Hawaii had an impressive year of weather in 2018.

A U.S. 24-hour rain record may have been set in late April in Kauai. That was followed four months later by Hawaii’s wettest tropical cyclone on record, Hurricane Lane. Just three weeks after Lane, Olivia became the first tropical cyclone on record to landfall in Maui and Lanai.

None of those storms wiped out an entire island.

In late October, Hurricane Walaka tracked well west of Hawaii’s largest islands. East Island, an 11-acre strip of sand in the French Frigate Shoals, took a direct hit from Walaka. Satellite images after Walaka confirmed the island had been washed over.

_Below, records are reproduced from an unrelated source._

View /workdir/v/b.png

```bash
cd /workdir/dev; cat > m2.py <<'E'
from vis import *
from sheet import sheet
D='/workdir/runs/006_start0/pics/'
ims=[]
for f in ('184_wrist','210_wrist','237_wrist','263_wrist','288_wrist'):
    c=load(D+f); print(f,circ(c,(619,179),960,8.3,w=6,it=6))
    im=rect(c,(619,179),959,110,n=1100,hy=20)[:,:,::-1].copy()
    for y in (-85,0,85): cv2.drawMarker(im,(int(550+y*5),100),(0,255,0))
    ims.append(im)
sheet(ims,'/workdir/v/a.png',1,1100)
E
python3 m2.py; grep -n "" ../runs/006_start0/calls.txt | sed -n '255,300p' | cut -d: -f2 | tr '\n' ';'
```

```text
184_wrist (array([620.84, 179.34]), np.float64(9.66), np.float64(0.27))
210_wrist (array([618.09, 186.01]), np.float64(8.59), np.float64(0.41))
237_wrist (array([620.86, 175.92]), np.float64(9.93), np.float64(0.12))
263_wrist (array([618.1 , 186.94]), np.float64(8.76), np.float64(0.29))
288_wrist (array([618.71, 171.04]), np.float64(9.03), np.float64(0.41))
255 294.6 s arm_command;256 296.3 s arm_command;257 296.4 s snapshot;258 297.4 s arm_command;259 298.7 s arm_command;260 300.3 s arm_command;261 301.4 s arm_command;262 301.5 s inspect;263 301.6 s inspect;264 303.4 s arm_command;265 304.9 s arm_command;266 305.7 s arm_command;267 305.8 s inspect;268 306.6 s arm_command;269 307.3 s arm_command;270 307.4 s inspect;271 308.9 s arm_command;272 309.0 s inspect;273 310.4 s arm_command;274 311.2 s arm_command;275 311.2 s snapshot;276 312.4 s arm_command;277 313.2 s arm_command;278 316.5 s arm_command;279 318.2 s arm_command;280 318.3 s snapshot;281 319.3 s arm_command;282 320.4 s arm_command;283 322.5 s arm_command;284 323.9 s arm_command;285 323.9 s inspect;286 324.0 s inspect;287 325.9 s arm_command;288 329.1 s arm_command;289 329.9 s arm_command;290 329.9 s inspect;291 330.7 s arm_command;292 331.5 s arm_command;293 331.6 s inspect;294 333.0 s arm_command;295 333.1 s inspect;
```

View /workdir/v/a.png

4. Apriluary, Then a Record Warm May

Statewide temperature rankings in April (first image) and May (second image) 2018. The darkest blue/red shadings correspond to states that set their record coldest/hottest respective months on record in 2018. (Data: NOAA/NCEI)
Statewide temperature rankings in April (first image) and May (second image) 2018. The darkest blue/red shadings correspond to states that set their record coldest/hottest respective months on record in 2018.(Data: NOAA/NCEI)

The coldest April in 21 years for the Lower 48 states was followed by the hottest May in NOAA records that date back to 1895. How’s that for a temperature whiplash?

Climate scientist Dr. Brian Brettschneider wrote this was the largest area of Earth to undergo a record cold-to-warm shift in consecutive months in the last 100 years.

Minneapolis-St. Paul went from its heaviest April snowstorm of record in mid-April to a Memorial Day high of 100 degrees in just six weeks.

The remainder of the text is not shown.